Immediate Mitigation Steps

  1. Audit Extensions:
    • Review all installed DXT extensions
    • Document the capabilities each extension provides
    • Remove extensions that are not actively required
  2. Avoid Dangerous Combinations:
    • Do not install data ingestion extensions alongside code execution extensions
    • If both are required, implement additional controls (see below)
  3. Consider Alternatives:
    • Manual MCP configuration provides equivalent functionality with greater visibility
    • Increased setup complexity is offset by explicit capability awareness

Long-term Recommendations

  1. Organizational Governance:
    • Establish DXT extension policies similar to browser extension policies
    • Require security review before extension installation
    • Maintain an approved extensions list for development environments
  2. Technical Controls:
    • Implement endpoint monitoring for DXT activity
    • Consider network segmentation for systems running DXT
    • Restrict DXT usage to non-sensitive systems until architectural improvements are available
  3. Vendor Engagement:
    • Monitor Anthropic security advisories for platform updates
    • Advocate for sandboxing and permission controls in future DXT versions
    • Consider enterprise agreements that include security commitments

Framework Context

This vulnerability aligns with multiple security frameworks:

  • OWASP ASI04:2026 Agentic Supply Chain Vulnerabilities: DXT marketplace as a distribution vector for capabilities that combine into dangerous configurations
  • OWASP ASI02:2026 Tool Misuse and Exploitation: Autonomous tool chaining enabling unintended capability combinations
  • OWASP LLM01:2025 Prompt Injection: External content interpreted as instructions by the agent

Conclusion

The disclosure highlights a real risk in Claude Desktop Extensions, but it's important to understand this in context. The underlying vulnerability – autonomous tool chaining between data sources and executors – is a known risk class in agentic AI systems that exists regardless of whether tools are installed via DXT or manual MCP configuration.
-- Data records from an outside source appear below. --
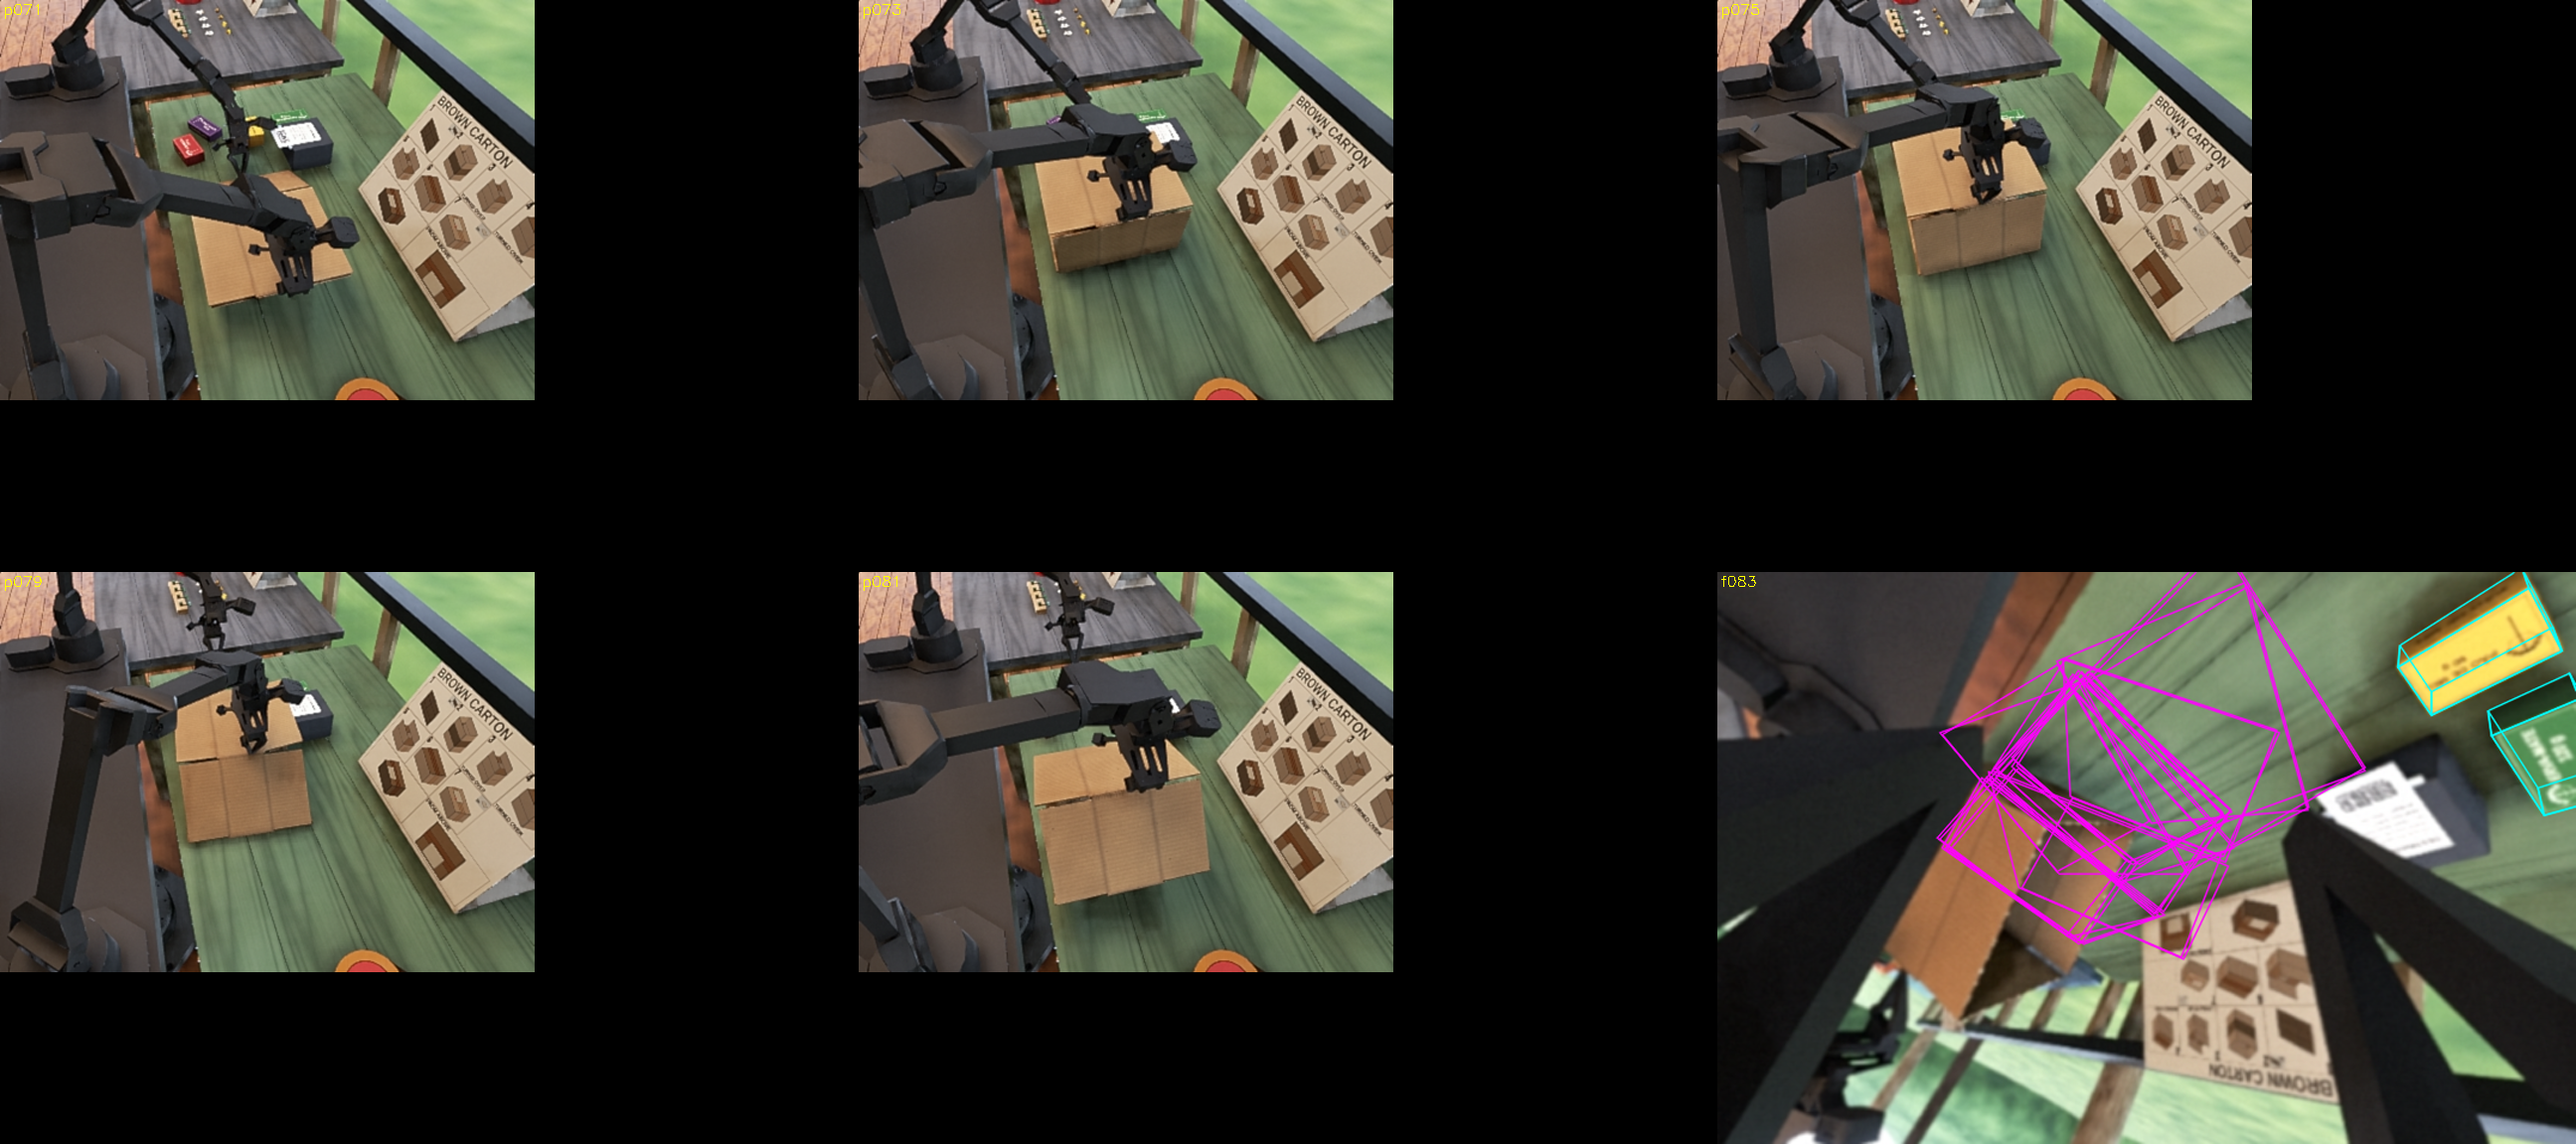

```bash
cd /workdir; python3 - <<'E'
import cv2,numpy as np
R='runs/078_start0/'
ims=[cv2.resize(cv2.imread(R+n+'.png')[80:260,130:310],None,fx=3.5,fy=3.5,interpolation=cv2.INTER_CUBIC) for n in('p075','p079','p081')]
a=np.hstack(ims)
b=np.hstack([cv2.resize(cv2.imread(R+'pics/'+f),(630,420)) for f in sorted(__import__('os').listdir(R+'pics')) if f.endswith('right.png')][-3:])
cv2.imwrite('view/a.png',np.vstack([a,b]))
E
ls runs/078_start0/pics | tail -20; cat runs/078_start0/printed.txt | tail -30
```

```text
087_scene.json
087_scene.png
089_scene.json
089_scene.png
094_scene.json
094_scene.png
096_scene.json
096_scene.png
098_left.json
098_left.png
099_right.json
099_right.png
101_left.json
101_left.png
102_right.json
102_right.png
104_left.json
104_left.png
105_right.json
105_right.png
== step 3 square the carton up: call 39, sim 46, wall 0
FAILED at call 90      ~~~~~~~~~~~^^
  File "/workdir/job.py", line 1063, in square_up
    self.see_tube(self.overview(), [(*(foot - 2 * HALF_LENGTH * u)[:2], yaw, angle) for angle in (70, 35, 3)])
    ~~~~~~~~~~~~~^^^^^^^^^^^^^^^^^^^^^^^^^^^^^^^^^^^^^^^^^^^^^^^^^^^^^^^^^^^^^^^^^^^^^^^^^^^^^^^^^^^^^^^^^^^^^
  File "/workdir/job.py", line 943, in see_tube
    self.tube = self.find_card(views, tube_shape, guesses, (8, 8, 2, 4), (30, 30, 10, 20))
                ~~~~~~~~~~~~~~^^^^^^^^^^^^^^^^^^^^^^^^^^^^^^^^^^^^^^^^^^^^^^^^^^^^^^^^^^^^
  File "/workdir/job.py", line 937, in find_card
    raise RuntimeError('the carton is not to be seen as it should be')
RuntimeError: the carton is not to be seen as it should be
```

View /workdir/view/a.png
DXT's contribution to the risk is primarily one of friction reduction: it makes it easier for users to inadvertently create dangerous tool combinations without explicit awareness of the implications. Organizations should treat this as an opportunity to establish governance around AI tooling extensions, rather than a reason to avoid Claude Desktop entirely.

The recommended approach is to audit extension usage, avoid dangerous combinations, and apply the same security rigor to AI tool extensions that organizations apply to browser extensions and other developer tooling.

Updates

We will update this analysis as Anthropic responds to the disclosure or releases architectural improvements to the DXT platform.